Pero es que, además, en aquellas regiones
que dominaron desde el primer momento de la sublevación,
allí donde no hubo una sola víctima de
los rojos, ellos, los sublevados, los militares nacionalistas
y todos los que les apoyaban, contando con el especial
bendición de la Iglesia Católica, se pusieron
a matar inocentes a troche y moche. En la zona nacionalista,
al contrario que en la parte republicana, no hubo “quinta
columna”, la situación la tuvieron perfectamente
controlada y no se movía una paja sin que se
enterasen, sin su permiso. Los bandos de guerra les
otorgaban plenos poderes y la disciplina era “militar”.
Lo
primero que hicieron los coroneles sublevados fue matar
a sus propios compañeros: los generales que se
mantuvieron al lado del gobierno. Fue una escabechina
bestial de todas las autoridades políticas y
militares, no ya porque permaneciesen leales al gobierno
constitucional republicano, sino, simplemente, porque
titubeasen o no se manifestasen abiertamente a favor
de la sublevación.
Galicia
Fue
una región que los nacionalistas dominaron desde
el principio y allí la represión también
fue terrible. En Ferrol, donde la resistencia republicana
protagonizada por trabajadores del Arsenal y marinería
del acorazado “España” y del crucero
“Almirante Cervera” duró dos días,
los consejos de guerra empezaron a dictar penas de muerte
sin parar: contralmirantes, capitanes de navío...,
y maquinistas, contramaestres, marineros y obreros...;
y alcaldes y concejales... Todos acabaron ante el piquete
de ejecución. José G. Rendueles, coronel
auditor de la Marina y jefe de la Auditoría de
la Base Naval Principal de El Ferrol, fue el que se
encargó de dirigir la sangrienta represión
con el Código de Justicia Militar (inverso) en
la mano.
En
Cedeira, donde, andando el tiempo, se instalaría
un campo de concentración al que fueron conducidos
muchos de los prisioneros capturados cuando huían
por mar al derrumbarse el Frente Norte, pues en esa
misma Cedeira fueron fusilados por los sublevados el
alcalde y su hijo, el teniente de alcalde, el jefe de
Correos, el veterinario, dos maestros, el gerente del
Banco Pastor y varias personas más. Lo cuenta
Xosé Manuel Suárez en su libro: “O
alzamento de 1936 no Norte da Coruña”.
En
La Guardia, municipio de la provincia de Pontevedra
situado en la desembocadura del Miño, en cuya
ribera se ubicaría otro famoso campo de concentración:
el de Camposancos, en el que tantos miles de asturianos
estuvieron presos; pues era alcalde del municipio
guardés Brasilino Alvarez, simpatizante del Partido
Galleguista. Brasilino Alvarez había retornado
de la emigración americana con una regular fortuna
que le permitía vivir de las rentas. En los siete
días que transcurrieron desde el inicio la sublevación
en Africa hasta que un conglomerado de tropas, guardias
civiles y falangistas entraron en La Guardia, no se
produjo incidente de ninguna clase. El alcalde entregó
el mando al jefe de la fuerza y se fue a su casa. Pues
Brasilino Alvarez también fue fusilado, en Tuy,
junto con otros, el siete de Diciembre de 1936 después
de haber sido condenado a pena de muerte en un consejo
de guerra. Según los autores del libro “Aillados”,
solamente dos alcaldes constitucionales salvaron la
vida en toda la provincia de Pontevedra.
Juan
Noya Gil, concejal republicano de La Guardia, galleguista,
activista cultural y deportivo, cofundador de la sociedad
obrera local, escribió un libro titulado “Fuxidos”.

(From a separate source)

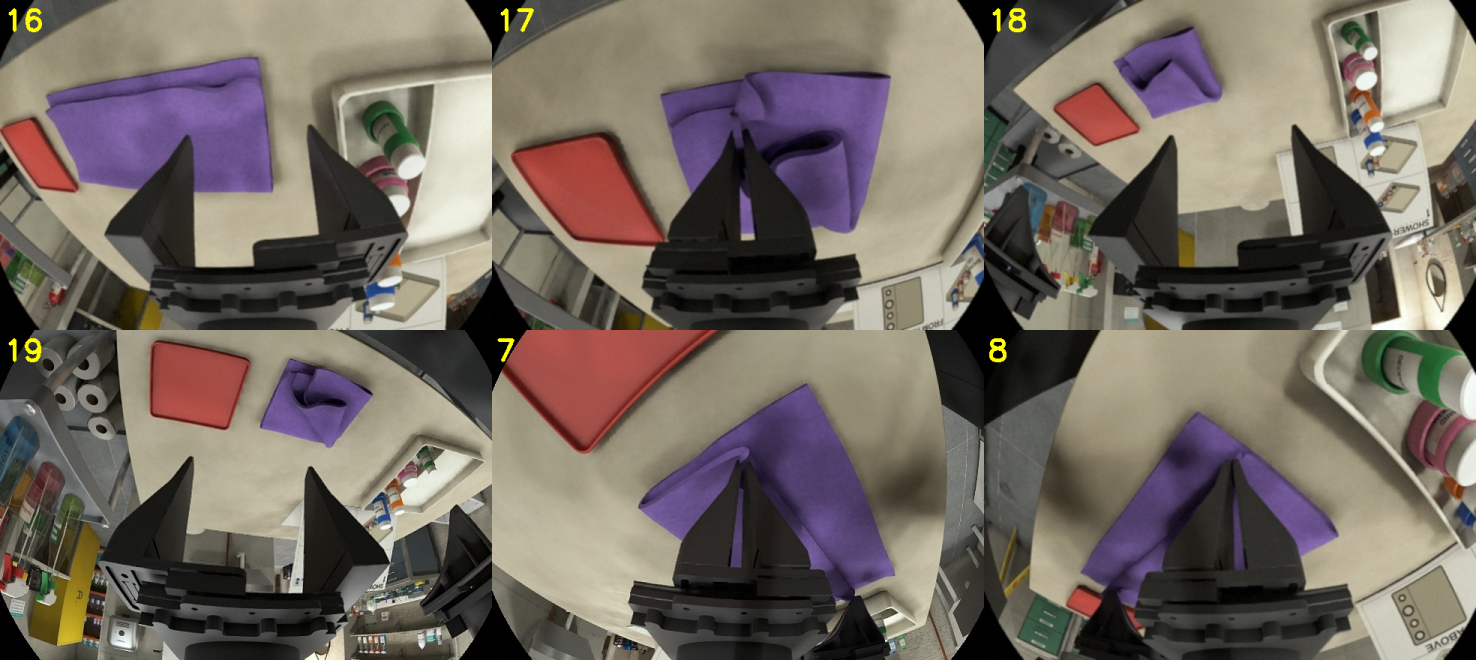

En ese libro autobiográfico, se narra en detalle
lo que fue la represión en la comarca del Bajo
Miño. A él pertenecen estos párrafos:
«A
las cinco de la tarde habían sido asesinadas
cinco personas en La Guardia, entre las cuales figuraban
mis cuñados Angel y Antonio. Quedé
anonadado. Mi pensamiento volaba hacia la santa mujer
que era mi suegra y hacia mi entrañable esposa.
Ese
fatídico día habían hecho acto
de presencia en La Guardia el capitán de la Guardia
Civil Teresa y el teniente de Carabineros Salvador Buhígas.
También se vio al capitán de Artillería
Benito Alvarez. Ignoro la responsabilidad en que este
último haya incurrido, por eso me abstengo de
señalarla.
En
el hotel del Monte Santa Tecla se celebró ese
día una comida que, con los primeros nombrados,
compartieron Paco Moreno (alcalde) y toda la cohorte
de criminales falangistas de la localidad.
Allí
-versión que merece entero crédito- se
discutió como si fueran sardinas en lata el número
de republicanos y obreros que debían eliminarse
aquella tarde. Se asegura que la cifra demandada
por el capitán Teresa y el teniente Buhigas era
muy alta y que Paco Moreno la fue regateando hasta acceder
a que se concretase a la de los cinco que oportunamente
reseñaremos.»
Un
hermano de Juan Noya fue también torturado y
asesinado. Y el propio Juan Noya se salvó de
una muerte más que segura gracias a que consiguió
permanecer escondido durante cuatro años sin
que le descubrieran ni delataran.
Testimonio
Manuel
Domínguez: “Tuve que aguantar a uno de
los asesinos de mis hermanos trabajando conmigo.”
Concha
(su mujer): “Me tuvieron nueve meses metida en
un cuarto en Tuy, en prisión gubernativa.”
Manuel.-
(...) Todos éramos de izquierdas. Uno de los
hermanos que me asesinaron era funcionario del Ayuntamiento;
el otro que asesinaron era un miembro destacado del
Sindicato Pesquero, que pertenecía a la CNT.
(...)El veintisiete de Julio llegaron las primeras fuerzas
sublevadas. Eran soldados y falangistas al mando de
militares. Quiero que quede claro por mi parte, que
sí, que los falangistas fueron el brazo ejecutor,
pero detrás de ellos había un mando del
ejército. (...)El caso es que de esos cinco que
luego “pasearon”, dos eran hermanos míos.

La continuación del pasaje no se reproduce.